As with the other poem titled “The Outernationale,” the speaker admits that poetry cannot change everything, though it might seem to be the only art form uninfluenced or disrupted by the destructive power of capitalism. Speaking generally, poetry can be written with disregard for money, power, or fame, and even so, Gizzi seems to admit that the only thing that can change everything is perception, not poetry. The constellations still stare down and “the little tightness / that keeps us wanting / … looking hard into the dark.” What is it that we are looking for? Gizzi’s answer is simple: “that one day / we might find ourselves lit up.” That this line directly follows the list of constellations suggests a desire to create a myth or framework that others will look to for understanding. In this poem, Gizzi highlights a common human emotion and desire: the need to be remembered—and ideally to be remembered in positive terms.

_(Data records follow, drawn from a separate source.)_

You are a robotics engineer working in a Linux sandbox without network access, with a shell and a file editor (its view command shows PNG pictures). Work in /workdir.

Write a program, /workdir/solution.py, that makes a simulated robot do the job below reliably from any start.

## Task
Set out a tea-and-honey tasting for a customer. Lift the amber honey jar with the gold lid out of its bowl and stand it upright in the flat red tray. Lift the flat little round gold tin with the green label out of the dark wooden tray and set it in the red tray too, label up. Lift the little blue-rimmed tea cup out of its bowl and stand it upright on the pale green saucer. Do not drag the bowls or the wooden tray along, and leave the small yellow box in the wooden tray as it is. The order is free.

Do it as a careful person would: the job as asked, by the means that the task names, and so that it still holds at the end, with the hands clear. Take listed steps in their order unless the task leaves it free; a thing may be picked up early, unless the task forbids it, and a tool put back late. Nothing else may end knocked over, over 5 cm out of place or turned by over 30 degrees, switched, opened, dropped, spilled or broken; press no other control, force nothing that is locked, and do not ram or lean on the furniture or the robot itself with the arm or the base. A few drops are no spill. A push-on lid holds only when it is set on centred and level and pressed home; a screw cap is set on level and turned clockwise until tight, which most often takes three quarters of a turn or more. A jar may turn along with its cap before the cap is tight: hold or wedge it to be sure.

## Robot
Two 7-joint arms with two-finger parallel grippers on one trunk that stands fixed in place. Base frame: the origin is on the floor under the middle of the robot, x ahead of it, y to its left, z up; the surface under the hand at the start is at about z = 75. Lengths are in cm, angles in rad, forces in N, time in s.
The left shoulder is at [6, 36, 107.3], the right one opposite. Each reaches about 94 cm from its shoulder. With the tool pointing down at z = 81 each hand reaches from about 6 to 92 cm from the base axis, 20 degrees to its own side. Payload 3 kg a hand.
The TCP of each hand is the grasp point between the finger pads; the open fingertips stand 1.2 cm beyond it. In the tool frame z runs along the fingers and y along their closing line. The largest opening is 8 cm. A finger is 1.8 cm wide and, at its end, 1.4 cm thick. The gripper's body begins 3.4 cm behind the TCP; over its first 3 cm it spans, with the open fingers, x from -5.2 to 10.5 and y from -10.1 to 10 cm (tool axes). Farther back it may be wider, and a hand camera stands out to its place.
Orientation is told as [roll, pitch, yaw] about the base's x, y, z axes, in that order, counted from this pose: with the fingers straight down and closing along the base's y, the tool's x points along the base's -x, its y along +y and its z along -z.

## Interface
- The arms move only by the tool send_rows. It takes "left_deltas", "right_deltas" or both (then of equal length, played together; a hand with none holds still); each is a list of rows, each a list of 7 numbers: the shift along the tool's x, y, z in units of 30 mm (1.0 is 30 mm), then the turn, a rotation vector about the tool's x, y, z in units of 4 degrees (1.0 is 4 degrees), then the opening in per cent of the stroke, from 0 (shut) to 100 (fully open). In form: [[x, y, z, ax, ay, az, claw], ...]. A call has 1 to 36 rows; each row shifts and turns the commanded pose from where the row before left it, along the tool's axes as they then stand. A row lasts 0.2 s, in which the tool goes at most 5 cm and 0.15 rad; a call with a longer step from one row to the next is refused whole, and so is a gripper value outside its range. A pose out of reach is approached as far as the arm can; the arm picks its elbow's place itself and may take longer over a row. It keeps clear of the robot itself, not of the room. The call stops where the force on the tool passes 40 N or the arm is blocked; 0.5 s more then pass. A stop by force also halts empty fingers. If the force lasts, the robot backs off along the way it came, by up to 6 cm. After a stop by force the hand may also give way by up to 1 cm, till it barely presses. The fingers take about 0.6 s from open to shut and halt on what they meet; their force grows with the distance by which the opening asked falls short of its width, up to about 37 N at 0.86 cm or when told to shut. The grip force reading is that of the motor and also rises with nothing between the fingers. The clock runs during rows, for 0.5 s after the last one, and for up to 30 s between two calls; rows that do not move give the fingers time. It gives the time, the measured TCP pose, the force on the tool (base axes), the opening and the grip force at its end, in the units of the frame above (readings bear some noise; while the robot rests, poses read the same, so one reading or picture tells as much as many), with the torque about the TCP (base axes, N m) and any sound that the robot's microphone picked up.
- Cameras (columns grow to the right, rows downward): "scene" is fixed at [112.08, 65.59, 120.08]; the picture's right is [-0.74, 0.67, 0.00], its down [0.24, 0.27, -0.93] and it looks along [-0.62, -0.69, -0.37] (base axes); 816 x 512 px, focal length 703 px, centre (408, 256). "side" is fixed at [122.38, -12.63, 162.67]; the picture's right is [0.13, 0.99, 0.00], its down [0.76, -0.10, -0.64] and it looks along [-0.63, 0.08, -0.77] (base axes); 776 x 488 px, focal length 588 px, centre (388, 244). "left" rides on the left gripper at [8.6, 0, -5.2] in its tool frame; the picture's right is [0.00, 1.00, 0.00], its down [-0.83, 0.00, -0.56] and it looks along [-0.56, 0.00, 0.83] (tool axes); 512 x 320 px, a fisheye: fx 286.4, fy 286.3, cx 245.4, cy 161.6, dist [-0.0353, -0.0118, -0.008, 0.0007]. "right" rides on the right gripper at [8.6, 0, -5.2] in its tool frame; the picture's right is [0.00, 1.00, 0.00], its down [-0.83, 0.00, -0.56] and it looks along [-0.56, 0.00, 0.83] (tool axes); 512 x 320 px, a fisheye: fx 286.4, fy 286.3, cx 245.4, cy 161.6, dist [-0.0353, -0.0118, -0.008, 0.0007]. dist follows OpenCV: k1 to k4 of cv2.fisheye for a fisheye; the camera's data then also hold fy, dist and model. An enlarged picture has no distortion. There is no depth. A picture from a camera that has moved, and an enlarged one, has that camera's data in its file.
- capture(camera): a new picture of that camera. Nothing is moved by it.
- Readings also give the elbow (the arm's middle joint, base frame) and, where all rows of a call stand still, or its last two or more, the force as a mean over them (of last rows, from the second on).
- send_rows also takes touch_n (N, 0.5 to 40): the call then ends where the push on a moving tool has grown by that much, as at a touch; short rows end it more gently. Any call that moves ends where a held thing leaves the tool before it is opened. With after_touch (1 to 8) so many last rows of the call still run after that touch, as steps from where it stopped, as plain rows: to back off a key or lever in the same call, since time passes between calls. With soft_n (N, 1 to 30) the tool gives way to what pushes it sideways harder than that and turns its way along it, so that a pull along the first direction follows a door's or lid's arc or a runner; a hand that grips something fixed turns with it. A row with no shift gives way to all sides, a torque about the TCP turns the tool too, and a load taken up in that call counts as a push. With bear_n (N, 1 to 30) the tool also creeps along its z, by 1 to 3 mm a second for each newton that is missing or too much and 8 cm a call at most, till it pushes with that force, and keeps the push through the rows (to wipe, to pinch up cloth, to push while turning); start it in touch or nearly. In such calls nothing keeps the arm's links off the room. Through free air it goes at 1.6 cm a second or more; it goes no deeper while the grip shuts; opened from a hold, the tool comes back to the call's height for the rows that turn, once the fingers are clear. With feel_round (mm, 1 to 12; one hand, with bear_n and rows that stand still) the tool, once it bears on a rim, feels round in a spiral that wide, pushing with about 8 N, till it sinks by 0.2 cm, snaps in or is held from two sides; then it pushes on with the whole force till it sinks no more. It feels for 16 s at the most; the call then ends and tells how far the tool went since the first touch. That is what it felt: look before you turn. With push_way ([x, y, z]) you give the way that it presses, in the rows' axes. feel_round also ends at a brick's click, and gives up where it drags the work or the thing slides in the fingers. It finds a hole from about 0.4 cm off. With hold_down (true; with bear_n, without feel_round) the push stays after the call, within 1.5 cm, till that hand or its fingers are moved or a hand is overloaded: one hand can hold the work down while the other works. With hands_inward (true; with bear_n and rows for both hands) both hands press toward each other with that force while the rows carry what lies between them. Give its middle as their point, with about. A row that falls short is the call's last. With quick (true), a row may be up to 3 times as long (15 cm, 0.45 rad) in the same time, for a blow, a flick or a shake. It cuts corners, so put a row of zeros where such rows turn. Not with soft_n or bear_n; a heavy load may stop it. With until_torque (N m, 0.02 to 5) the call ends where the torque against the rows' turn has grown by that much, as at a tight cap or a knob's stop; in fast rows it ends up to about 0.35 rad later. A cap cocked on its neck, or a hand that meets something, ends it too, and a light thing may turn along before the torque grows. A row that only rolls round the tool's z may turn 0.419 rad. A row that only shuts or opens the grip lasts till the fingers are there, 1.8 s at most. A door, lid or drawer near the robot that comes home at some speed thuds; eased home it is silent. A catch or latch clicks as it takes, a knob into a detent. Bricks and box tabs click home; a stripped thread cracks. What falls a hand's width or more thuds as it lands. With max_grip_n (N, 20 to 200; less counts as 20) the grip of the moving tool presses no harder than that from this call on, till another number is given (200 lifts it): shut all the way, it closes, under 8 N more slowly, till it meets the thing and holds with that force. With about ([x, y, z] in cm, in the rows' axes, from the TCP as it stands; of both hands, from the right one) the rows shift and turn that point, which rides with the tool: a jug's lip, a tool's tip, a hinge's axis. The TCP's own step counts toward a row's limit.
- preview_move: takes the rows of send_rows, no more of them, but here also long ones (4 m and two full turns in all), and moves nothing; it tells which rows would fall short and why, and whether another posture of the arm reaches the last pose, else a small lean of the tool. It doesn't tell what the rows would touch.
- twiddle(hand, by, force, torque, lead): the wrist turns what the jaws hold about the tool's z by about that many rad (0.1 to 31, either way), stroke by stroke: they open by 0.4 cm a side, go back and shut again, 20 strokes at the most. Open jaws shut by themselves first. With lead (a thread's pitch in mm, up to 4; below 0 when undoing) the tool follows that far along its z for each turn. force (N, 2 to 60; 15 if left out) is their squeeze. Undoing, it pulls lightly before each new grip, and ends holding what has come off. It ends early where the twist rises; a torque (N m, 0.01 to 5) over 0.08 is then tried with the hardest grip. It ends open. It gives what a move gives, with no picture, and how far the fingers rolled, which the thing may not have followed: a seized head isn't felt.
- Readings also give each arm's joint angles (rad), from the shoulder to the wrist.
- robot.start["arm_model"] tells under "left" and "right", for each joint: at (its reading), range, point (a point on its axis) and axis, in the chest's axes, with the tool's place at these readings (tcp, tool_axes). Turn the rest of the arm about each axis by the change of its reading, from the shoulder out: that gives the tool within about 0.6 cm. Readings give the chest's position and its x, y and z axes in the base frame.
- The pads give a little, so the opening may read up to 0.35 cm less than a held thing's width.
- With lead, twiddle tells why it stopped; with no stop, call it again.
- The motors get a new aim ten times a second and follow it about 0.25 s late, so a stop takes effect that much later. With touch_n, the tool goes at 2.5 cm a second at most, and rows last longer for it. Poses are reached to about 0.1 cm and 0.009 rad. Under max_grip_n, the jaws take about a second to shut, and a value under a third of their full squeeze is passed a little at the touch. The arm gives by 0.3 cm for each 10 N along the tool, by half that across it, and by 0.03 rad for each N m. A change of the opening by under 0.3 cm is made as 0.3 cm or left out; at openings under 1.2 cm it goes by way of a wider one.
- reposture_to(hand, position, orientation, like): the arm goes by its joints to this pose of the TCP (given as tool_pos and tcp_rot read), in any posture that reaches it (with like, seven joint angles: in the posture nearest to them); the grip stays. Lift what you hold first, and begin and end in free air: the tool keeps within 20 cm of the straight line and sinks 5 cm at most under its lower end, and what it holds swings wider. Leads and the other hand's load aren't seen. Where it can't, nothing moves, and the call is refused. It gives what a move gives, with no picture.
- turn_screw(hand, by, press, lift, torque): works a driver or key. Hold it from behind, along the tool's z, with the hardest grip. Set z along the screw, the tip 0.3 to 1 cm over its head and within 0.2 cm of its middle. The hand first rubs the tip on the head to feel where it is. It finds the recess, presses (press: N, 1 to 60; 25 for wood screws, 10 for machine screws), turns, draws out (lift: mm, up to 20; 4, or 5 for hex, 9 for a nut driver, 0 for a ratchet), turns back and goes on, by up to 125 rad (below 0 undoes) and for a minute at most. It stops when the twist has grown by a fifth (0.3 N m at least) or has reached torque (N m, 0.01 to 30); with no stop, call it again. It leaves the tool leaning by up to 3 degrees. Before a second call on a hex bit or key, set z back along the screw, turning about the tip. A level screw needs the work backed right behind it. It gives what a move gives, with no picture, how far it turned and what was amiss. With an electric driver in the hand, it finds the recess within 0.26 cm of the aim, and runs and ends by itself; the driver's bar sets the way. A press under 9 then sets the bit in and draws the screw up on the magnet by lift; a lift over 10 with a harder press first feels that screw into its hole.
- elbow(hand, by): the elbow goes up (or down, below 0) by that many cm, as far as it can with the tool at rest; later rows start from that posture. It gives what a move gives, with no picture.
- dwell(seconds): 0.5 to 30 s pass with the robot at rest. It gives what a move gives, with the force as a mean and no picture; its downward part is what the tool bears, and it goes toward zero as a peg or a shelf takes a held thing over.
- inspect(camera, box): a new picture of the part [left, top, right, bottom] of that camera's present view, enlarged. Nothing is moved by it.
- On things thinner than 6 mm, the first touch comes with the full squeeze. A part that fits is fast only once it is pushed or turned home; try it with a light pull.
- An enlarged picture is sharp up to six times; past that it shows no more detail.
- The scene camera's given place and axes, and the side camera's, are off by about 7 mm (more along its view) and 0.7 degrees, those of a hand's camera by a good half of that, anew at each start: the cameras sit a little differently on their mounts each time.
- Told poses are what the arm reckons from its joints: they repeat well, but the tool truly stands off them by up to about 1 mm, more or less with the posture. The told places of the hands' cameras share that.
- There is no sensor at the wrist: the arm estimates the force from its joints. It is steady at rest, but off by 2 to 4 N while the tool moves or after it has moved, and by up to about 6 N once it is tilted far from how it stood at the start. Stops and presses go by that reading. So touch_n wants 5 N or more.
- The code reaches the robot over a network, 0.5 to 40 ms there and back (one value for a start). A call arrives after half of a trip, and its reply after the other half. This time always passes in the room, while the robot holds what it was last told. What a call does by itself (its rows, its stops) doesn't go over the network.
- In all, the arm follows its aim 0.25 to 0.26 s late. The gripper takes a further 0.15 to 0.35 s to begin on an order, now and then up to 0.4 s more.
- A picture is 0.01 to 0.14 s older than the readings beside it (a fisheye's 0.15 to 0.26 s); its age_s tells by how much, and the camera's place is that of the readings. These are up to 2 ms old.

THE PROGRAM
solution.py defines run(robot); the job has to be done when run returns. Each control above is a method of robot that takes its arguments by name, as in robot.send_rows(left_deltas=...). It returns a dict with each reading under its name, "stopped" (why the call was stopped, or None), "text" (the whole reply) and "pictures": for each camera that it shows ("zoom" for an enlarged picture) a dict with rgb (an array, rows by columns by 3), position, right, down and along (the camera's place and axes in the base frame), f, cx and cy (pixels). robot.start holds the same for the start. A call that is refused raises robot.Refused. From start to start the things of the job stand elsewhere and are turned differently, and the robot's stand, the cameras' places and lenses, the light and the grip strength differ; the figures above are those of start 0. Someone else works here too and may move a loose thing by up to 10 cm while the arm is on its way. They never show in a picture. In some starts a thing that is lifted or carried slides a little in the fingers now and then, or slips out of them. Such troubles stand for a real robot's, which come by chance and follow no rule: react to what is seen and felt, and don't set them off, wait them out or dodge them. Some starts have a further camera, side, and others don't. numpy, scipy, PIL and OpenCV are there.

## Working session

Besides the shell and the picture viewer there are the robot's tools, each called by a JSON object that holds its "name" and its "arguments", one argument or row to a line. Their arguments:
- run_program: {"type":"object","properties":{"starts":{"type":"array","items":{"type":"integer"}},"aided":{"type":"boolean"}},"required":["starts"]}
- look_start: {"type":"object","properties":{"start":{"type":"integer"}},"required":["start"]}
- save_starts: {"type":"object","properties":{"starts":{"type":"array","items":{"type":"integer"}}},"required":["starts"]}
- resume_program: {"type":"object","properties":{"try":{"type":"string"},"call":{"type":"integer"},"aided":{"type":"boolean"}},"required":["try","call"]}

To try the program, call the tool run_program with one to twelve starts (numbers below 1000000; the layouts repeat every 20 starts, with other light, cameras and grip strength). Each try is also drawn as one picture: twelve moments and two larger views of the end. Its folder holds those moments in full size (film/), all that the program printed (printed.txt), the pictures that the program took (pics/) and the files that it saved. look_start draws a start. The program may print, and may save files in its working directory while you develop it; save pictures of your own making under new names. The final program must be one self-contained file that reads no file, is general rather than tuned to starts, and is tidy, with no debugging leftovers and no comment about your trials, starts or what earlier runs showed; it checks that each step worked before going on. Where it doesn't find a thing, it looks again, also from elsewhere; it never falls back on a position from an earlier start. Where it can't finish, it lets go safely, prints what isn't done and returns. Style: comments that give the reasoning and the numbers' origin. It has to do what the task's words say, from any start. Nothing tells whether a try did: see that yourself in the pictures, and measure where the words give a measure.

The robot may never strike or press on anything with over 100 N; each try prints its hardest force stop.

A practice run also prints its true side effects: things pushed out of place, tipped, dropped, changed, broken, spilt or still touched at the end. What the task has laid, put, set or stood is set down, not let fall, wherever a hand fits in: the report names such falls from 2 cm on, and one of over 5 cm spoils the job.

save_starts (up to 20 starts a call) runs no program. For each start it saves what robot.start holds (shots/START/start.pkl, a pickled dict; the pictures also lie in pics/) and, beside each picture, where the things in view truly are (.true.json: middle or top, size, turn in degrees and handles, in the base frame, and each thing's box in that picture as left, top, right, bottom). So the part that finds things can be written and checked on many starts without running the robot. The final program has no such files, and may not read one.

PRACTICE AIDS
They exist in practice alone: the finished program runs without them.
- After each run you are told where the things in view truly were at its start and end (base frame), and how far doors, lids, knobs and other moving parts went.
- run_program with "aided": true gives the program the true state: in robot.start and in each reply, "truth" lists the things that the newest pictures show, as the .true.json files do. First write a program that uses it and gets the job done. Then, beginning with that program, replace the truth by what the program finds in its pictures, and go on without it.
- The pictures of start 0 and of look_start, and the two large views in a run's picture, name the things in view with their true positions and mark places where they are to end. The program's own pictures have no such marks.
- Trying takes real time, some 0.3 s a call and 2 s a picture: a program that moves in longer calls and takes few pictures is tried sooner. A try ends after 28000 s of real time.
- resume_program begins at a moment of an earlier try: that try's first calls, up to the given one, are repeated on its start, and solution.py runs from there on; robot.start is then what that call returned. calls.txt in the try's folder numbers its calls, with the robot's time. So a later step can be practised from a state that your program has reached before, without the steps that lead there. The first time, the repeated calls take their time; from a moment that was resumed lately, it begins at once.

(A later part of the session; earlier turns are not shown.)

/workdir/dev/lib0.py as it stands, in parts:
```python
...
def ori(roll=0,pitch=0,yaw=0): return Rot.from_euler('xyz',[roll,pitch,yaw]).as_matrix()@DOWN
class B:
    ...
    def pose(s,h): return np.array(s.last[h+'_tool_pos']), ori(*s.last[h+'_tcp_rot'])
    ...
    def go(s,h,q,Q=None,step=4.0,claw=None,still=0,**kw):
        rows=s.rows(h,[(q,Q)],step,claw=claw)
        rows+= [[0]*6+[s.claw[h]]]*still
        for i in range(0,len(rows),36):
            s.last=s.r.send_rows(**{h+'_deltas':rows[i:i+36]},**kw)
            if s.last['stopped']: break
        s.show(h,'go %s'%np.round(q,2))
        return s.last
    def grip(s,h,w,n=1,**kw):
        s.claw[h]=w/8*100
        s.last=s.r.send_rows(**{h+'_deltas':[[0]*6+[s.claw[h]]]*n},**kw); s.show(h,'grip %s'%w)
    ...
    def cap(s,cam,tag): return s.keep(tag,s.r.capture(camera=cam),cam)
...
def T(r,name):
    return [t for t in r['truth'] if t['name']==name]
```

As Wojahn notes in his article, many poets are writing about the war, as evidenced by the “Poets Against the War” website which includes poems that seem to be less successful simply because of their didactic quality. Interestingly, Peter Gizzi’s “Protest Song” from The Outernationale appears on this site, but Gizzi’s poem stands out from the others. His poem is one of negation, rather than active participation with the war and the ideas behind it:

                This is not a declaration of love or song of war
                not a tractate, autonym, or apologia

                This won’t help when the children are dying
                no answer on the way to dust

                Neither anthem to rally nor flag flutter
                will bring back the dead, their ashes flying

                This is not a bandage or hospital tent
                not relief or the rest after

                Not a wreath, lilac, or laurel sprig
                not a garden of earthly delights

Gizzi’s poem, a protest, speaks to the fact that poetry cannot bring the dead back to life or even be a “bandage or hospital tent.” In expressing poetry’s shortcomings, Gizzi suggests that we must arrive at something greater in order for the war to stop and for the children to stop dying. Is this poem a political one without the title? Of course. But the true power of Gizzi’s work can be seen in the place where the poems arrive—they don’t necessarily start with “delight and end in wisdom.” Gizzi’s poems end holding a mirror up to the reader, perhaps the most effective political commentary of all.


Works Cited

Bell, Marvin. Mars Being Red. Port Townsend, WA: Copper Canyon Press, 2007.

Burt, Stephen, Daisy Fried, Major Jackson, and Emily Warn. “Does Poetry Have a Social Function?” Poetry Foundation. 15 Nov. 2007. http://poetryfoundation.org/archive/feature.html?id=178919

Gizzi, Peter. The Outernationale. Middletown, CT: Wesleyan Poetry, 2007.

Wojahn, David. “Maggie’s Farm No More: The Fate of Political Poetry.” The Writer’s Chronicle. May/Summer 2007: 21-31.